Then it came out, and all of a sudden, the world was different. Everybody recognized me. And I was fairly old at that point: 30-something. Since then, I’ve never bought a normal Coca-Cola. It’s always like, “Here’s your cola, Master Mads,” or “Get your fucking Coke, and get out of my shop.” There’s no neutral Coca-Cola anymore. They all serve me in a special way, with hate or with love. I simply hadn’t seen the fame coming. But it’s okay. I handled it fine. It was not about me. It was about the concept of me. I was luckily not 17 years old. You might believe everything. You might believe you are special. I forget it every day I go out. I walk out the door and somebody says, “Hey, can I get a photo?” Then I wake up. Oh, yeah, that’s right. I’m this guy.
It seems to go both ways. You tell a very funny story about not recognizing the producer Jerry Bruckheimer a couple of times on the set of King Arthur.
I had a couple of drinks with Jerry Bruckheimer and Antoine Fuqua after that incident, so it was all good. Maybe he couldn’t remember me. It might’ve gone both ways. It’s a funny story, and I felt like an idiot, obviously, but at the same time, this is a little how I approach everything in life. Even the biggest stars are just people. Sometimes it’s also liberating for a producer that you don’t run around in circles for them, because they also just want to hang out and be one of the guys. I’m rarely starstruck either. That’s the way it is. Maybe because I’ve never been a film geek or it’s never been a dream of mine, what I’m doing — even though I love doing it now — maybe that helps me a little, so I’m not running around with my mouth open all the time.

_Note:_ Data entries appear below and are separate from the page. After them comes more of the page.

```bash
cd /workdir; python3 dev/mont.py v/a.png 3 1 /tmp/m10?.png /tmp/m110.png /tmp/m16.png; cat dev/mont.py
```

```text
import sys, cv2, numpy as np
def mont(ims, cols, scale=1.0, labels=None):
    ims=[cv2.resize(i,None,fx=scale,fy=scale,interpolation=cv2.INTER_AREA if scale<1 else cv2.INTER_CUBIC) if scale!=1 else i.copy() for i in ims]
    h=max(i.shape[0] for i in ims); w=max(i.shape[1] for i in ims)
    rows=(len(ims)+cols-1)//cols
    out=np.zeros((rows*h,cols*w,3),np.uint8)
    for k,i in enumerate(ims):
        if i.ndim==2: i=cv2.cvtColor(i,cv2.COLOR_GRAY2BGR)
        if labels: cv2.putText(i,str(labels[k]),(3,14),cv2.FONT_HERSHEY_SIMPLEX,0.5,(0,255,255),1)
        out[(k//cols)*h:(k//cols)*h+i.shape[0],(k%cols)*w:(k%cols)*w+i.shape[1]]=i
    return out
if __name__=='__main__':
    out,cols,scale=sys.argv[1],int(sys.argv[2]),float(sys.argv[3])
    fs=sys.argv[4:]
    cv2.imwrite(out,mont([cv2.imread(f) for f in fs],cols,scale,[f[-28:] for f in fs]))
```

Was Casino Royale your worldwide moment?
I guess it was. I got the script before I did the casting, and it was the first time I got a script where your name is printed on every page. I fell asleep on the plane, and I forgot it on the plane. I am the reason why they put your name on the script. This is what they’re trying to avoid. I panicked. I was out of the plane. I’d walked maybe a minute or something. I realized, Oh, no, and I went back, and they wouldn’t let me in. I think I was just lucky. I think somebody who cleaned up that plane had no idea what it was and threw it out. But that is obviously a complete disaster if it ends up on the front page of The Sun. I mean, this is the worst way of blowing it. I got ahold of those scenes somehow, and I went and did the audition.
What was your relationship with Hollywood after Casino Royale?
I got an American agent and it was like, “Okay, so you did a Bond film. Now things are happening. Move over there and spend some time and do all the meetings and the chitchat and some auditions.” I never had the chance to think about whether it was a film I wanted to be in or not, I just did them all. Some of the stuff was interesting. And other things were just like — this is where I felt you can completely lose your confidence as an actor. Standing in an office with a person who looks down at his paper, and you pretend you have long arms and say one line.
Are you referring to your audition to play Mr. Fantastic in Fantastic Four?
Yeah, and actually a good friend of mine got it, Ioan Gruffudd. I know a lot of casting is just first impressions — is there anything there that reminds the producer and the director of the character they’re looking for? But I find it rude to ask people to come into a room and say one line while pretending you have 80-foot arms like the rubber man. “Grab that cup of coffee over there” — it’s like, Are you crazy? There’s not even a scene here. It was kind of humiliating.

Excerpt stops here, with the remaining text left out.